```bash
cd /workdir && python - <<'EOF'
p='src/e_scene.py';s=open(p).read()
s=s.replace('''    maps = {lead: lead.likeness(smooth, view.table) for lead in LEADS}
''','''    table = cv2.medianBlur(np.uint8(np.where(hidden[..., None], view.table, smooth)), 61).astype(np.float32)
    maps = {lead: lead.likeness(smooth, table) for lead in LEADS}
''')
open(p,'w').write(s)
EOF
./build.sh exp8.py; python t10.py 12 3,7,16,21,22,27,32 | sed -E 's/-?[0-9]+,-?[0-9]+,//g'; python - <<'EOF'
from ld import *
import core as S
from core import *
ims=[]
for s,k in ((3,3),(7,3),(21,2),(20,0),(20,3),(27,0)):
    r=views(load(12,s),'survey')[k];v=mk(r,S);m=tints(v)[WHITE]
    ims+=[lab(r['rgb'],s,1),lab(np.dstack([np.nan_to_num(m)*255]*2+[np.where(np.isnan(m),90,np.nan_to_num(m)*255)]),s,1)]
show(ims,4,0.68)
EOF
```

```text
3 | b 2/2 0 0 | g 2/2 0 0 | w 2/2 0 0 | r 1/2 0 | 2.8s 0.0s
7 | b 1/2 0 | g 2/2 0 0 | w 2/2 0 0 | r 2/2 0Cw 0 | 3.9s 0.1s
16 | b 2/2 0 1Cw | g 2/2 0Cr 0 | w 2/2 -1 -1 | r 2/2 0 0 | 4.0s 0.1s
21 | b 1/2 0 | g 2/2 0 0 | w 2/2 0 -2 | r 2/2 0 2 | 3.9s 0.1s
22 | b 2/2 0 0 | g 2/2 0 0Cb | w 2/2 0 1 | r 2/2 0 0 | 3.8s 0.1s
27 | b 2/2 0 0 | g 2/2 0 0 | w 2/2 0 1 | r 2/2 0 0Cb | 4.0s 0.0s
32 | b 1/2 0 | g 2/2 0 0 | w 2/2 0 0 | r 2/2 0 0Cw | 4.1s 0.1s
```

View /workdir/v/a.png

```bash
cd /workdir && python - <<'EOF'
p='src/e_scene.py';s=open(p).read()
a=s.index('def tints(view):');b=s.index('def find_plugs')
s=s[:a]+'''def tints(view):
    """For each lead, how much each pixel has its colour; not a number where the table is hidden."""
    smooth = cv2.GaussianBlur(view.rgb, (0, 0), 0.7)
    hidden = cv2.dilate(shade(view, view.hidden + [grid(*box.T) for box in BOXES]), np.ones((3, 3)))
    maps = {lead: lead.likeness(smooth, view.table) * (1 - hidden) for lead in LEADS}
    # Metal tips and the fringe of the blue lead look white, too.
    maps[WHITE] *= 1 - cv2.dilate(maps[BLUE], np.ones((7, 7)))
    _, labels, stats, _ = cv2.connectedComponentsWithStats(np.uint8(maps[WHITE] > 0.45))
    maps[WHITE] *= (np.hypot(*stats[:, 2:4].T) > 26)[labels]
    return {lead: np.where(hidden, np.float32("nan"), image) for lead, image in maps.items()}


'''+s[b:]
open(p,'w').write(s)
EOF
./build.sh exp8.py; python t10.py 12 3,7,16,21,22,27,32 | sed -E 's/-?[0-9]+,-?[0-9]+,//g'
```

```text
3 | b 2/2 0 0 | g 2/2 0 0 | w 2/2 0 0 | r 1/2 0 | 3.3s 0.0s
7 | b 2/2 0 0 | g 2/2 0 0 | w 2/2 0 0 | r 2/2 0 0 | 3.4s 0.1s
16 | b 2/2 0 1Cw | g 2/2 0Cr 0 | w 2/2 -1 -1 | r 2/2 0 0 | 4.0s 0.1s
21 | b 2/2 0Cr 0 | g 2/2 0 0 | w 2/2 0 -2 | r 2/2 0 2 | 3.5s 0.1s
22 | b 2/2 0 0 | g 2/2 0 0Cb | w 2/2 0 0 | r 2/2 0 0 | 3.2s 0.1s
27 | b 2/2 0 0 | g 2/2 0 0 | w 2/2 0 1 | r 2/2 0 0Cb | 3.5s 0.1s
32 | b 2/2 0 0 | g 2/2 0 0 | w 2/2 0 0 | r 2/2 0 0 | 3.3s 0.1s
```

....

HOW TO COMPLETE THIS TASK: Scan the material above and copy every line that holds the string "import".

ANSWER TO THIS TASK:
from ld import *
import core as S
from core import *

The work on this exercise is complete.